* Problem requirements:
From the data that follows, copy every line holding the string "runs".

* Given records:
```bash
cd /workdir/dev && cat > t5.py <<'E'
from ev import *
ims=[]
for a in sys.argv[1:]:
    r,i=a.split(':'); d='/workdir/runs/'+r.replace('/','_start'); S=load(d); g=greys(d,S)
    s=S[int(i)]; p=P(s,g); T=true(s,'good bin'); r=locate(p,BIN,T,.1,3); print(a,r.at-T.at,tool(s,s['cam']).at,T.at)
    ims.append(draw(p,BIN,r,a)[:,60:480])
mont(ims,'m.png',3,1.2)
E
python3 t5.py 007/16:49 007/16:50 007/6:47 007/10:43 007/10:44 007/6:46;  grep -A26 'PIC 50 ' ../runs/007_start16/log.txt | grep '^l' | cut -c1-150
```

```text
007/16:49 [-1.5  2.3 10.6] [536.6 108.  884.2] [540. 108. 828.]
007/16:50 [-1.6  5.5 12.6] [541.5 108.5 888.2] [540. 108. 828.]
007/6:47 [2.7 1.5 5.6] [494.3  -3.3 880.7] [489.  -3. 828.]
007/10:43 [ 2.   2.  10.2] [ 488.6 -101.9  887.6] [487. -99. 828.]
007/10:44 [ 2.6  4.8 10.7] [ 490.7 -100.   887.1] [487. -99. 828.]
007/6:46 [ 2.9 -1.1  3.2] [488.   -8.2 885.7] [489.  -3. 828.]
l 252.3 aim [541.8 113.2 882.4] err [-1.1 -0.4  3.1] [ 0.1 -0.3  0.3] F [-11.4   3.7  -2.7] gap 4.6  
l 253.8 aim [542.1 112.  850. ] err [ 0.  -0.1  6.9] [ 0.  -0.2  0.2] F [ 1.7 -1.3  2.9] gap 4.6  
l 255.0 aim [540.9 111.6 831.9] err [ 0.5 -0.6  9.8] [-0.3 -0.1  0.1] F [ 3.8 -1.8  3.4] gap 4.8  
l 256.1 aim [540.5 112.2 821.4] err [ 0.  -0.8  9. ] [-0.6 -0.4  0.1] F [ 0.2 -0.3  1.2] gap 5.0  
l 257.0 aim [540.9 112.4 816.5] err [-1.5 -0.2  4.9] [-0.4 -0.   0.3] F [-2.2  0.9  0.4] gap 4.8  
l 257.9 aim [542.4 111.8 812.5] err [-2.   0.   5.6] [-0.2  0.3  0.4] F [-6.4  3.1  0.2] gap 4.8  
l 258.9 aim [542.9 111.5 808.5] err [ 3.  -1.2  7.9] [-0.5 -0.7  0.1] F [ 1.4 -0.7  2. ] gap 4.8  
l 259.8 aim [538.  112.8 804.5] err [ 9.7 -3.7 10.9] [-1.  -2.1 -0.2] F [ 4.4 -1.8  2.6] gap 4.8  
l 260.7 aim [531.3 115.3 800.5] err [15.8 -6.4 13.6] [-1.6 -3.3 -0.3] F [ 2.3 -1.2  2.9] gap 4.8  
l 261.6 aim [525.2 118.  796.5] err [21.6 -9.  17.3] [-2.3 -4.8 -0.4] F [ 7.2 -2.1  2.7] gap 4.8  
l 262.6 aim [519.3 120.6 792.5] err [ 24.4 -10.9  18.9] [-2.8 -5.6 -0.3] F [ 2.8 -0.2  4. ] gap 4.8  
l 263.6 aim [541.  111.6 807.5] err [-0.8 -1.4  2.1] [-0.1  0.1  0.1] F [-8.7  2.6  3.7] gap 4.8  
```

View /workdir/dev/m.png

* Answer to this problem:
    r,i=a.split(':'); d='/workdir/runs/'+r.replace('/','_start'); S=load(d); g=greys(d,S)
python3 t5.py 007/16:49 007/16:50 007/6:47 007/10:43 007/10:44 007/6:46;  grep -A26 'PIC 50 ' ../runs/007_start16/log.txt | grep '^l' | cut -c1-150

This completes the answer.